The Inverse of a Totally Positive Biinfinite Band Matrix

摘要

Spline approximation is often most effective when the breakpoint (knot) sequence can be chosen suitably non-uniform. At the same time, the standard approximation schemes (such as least-squares approximation, or interpolation at suitable interpolation points by splines) are so far only known to be usable and bounded as long as the breakpoint sequence is almost uniform. The problem of showing existence and uniqueness of bounded spline approximants to bounded data boils down to showing invertibility of a certain infinite matrix A. The distinguished features of this matrix are its bandedness and its total positivity, i.e., all minors of A are nonnegative.
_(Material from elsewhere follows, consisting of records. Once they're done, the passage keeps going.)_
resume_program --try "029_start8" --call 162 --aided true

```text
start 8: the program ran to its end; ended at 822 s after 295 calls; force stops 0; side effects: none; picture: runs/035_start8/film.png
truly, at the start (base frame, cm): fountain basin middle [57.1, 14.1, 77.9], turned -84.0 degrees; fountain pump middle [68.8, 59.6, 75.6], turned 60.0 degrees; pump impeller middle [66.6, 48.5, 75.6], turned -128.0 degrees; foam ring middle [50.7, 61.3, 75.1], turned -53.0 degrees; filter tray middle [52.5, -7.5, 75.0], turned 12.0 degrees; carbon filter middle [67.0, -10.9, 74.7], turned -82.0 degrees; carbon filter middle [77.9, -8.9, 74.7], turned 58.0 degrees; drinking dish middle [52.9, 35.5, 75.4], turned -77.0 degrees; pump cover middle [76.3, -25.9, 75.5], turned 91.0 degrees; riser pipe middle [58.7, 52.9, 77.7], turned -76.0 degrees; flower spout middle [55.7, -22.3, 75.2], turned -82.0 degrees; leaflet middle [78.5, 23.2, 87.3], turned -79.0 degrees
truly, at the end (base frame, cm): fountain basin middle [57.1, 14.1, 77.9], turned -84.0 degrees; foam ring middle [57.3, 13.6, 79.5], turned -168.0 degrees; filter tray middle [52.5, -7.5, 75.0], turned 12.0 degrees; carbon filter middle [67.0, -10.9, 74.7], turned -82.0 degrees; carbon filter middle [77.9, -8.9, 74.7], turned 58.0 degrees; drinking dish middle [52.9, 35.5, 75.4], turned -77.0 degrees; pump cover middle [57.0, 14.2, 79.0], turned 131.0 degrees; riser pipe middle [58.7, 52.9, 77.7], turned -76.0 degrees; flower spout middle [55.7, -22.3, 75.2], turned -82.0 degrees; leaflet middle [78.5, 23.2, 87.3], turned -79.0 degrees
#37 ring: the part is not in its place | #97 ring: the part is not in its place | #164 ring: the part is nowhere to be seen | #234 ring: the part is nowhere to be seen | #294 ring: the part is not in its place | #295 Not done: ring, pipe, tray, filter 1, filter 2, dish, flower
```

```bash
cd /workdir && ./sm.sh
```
In this paper we show that if there is exactly one bounded sequence mapped by a biinfinite totally positive banded matrix A to the particular sequence (...,-1,1,-1,1,-1,...), then every bounded sequence is contained in the range of A. In spline terms, this result says, for example, that any bounded data sequence can be interpolated, and in exactly one way, with a bounded spline (with a given knot sequence, at a given interpolation point sequence) provided that the periodic data (+1,-1) can be interpolated, and in exactly one way, by a bounded spline from that class. Further, our arguments show that such an interpolating spline can be constructed as the limit of splines which satisfy finitely many of the given interpolation conditions.